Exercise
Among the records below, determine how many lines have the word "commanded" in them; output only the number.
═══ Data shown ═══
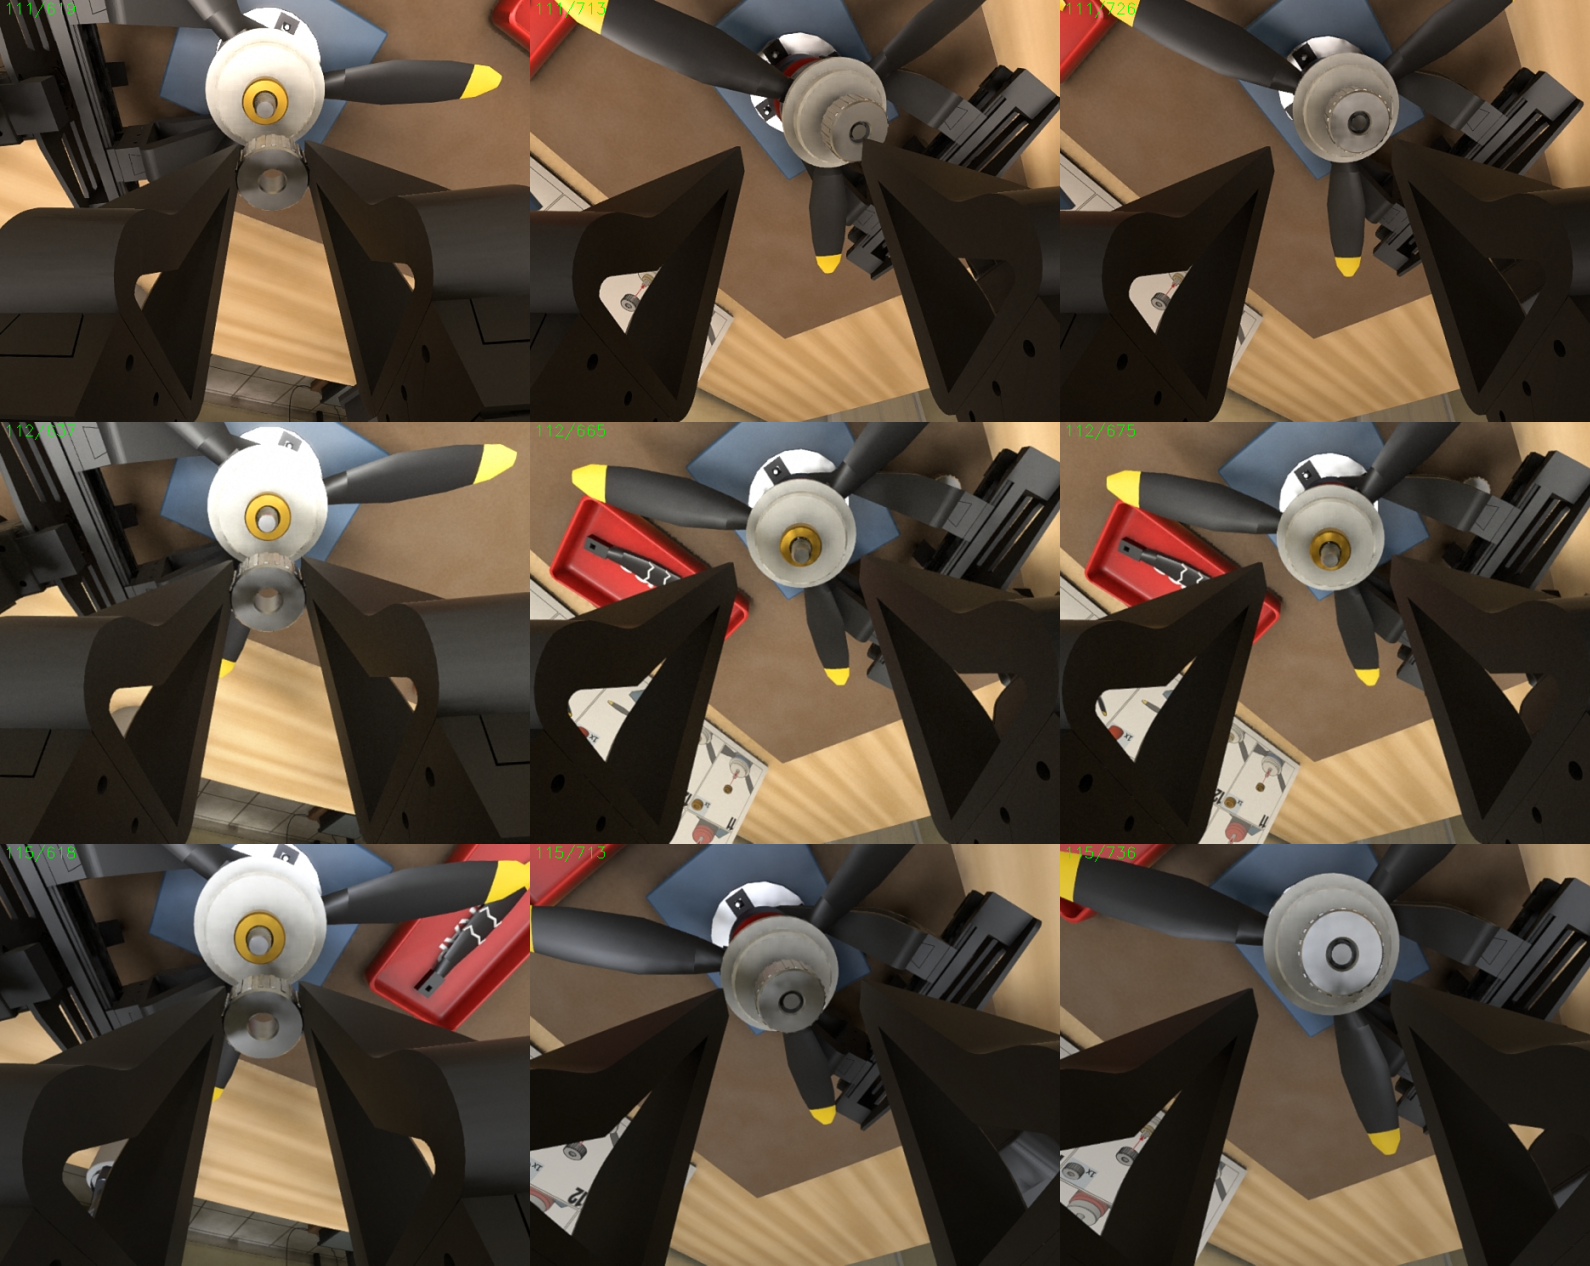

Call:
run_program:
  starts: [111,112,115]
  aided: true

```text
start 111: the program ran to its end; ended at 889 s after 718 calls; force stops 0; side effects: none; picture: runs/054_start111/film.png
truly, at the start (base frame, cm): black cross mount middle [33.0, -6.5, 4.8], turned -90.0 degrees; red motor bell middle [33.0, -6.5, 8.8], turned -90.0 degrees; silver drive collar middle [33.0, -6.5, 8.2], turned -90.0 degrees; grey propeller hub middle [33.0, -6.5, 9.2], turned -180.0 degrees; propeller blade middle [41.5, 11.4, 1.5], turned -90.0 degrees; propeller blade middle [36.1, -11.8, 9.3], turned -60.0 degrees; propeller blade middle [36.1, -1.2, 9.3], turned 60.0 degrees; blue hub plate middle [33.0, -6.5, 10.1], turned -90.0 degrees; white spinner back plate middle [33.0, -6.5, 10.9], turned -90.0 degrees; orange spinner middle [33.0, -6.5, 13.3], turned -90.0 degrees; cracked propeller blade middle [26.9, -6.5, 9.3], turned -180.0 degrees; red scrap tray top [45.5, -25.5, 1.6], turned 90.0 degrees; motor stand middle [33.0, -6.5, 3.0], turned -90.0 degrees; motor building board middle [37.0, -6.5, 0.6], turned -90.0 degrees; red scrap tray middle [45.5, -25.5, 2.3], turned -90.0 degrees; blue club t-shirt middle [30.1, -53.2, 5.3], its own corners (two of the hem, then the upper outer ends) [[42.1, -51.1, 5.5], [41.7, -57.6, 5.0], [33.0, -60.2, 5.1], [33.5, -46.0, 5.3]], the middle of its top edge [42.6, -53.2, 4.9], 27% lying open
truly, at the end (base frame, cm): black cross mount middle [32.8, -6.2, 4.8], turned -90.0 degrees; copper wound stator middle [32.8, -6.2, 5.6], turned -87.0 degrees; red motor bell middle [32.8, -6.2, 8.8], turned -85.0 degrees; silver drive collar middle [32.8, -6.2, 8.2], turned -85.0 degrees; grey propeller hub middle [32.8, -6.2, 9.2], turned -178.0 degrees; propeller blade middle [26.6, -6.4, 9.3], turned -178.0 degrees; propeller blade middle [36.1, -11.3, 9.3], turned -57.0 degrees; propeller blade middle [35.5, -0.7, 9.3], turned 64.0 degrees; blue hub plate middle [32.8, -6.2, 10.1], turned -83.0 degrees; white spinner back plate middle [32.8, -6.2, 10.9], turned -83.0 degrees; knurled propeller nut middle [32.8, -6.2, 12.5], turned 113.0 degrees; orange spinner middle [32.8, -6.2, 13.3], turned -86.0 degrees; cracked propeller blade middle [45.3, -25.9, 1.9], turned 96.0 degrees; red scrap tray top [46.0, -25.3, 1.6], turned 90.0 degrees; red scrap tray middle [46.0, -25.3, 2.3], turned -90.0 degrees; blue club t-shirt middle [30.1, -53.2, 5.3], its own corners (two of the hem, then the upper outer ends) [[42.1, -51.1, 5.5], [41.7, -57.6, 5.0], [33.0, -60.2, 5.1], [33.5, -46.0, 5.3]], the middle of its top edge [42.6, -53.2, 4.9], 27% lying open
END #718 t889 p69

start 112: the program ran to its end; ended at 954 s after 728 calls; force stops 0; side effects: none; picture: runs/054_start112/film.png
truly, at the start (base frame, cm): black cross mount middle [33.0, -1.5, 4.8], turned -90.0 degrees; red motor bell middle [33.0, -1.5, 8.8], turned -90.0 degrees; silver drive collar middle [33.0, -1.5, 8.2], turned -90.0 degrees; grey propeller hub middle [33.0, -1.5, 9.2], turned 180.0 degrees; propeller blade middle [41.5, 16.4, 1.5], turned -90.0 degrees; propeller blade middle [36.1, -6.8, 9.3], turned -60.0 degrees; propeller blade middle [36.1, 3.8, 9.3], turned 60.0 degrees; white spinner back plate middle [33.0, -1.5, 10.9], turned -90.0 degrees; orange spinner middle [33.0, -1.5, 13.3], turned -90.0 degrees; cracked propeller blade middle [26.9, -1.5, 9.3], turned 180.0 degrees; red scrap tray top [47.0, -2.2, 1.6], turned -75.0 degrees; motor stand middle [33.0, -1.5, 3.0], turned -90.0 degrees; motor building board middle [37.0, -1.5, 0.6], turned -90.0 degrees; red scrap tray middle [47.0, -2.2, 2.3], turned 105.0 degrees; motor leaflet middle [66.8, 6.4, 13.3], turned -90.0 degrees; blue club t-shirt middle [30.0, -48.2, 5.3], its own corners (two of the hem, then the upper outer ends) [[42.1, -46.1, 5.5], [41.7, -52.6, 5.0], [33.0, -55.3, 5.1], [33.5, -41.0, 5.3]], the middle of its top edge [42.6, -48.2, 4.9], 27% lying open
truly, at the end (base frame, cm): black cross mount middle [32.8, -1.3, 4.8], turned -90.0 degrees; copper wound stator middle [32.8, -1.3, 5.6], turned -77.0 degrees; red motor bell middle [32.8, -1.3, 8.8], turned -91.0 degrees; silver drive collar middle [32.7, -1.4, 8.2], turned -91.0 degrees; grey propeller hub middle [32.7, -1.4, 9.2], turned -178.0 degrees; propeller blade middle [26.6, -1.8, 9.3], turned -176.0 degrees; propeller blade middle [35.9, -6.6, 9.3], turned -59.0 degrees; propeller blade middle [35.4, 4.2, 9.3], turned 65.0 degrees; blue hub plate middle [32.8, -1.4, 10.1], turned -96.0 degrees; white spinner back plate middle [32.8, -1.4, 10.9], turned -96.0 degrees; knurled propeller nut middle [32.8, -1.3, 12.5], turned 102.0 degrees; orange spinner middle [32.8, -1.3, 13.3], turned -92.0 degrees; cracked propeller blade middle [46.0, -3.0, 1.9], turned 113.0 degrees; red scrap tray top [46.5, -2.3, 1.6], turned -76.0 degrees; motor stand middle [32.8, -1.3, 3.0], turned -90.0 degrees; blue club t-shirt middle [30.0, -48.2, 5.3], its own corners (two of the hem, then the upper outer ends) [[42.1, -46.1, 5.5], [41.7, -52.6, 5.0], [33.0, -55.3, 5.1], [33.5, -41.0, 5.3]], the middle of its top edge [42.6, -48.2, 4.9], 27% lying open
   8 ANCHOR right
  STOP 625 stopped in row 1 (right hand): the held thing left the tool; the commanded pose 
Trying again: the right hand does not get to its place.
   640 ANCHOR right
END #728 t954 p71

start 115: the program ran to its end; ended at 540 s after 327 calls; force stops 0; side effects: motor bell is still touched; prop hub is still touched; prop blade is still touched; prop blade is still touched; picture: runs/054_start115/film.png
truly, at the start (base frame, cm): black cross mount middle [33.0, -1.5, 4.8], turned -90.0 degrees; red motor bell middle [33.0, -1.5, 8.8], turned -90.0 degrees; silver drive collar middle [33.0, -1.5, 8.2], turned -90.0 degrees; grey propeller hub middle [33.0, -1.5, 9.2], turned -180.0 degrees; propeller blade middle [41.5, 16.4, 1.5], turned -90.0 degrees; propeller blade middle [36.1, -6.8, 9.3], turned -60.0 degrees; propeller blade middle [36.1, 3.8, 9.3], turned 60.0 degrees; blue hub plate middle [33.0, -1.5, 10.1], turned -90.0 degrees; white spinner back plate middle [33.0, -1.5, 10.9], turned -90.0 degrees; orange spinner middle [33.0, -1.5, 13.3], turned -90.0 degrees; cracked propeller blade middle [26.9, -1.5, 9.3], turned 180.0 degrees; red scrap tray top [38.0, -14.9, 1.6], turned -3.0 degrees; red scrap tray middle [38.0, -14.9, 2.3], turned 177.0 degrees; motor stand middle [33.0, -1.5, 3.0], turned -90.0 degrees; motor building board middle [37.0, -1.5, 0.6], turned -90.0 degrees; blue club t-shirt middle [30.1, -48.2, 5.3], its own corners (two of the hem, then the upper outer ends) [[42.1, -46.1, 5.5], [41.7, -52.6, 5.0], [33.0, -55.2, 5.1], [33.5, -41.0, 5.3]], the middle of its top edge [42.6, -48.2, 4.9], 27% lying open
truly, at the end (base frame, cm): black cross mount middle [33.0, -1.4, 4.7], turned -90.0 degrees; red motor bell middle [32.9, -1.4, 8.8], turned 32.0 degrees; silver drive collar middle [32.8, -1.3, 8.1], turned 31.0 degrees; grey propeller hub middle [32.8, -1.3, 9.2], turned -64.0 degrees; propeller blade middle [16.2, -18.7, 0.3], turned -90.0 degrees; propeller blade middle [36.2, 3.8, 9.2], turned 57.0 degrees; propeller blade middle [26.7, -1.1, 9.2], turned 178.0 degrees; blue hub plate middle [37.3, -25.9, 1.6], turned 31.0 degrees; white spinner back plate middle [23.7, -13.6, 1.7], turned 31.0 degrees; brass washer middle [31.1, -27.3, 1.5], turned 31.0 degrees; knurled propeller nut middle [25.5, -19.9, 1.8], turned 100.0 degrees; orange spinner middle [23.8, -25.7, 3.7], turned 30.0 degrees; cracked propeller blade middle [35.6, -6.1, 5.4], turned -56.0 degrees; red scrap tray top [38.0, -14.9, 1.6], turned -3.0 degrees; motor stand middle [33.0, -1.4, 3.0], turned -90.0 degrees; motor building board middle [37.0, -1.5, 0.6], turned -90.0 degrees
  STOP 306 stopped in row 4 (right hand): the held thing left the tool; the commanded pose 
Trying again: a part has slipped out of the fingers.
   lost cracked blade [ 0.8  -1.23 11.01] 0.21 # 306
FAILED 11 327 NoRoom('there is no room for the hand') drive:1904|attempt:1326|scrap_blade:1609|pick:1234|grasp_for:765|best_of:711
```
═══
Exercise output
2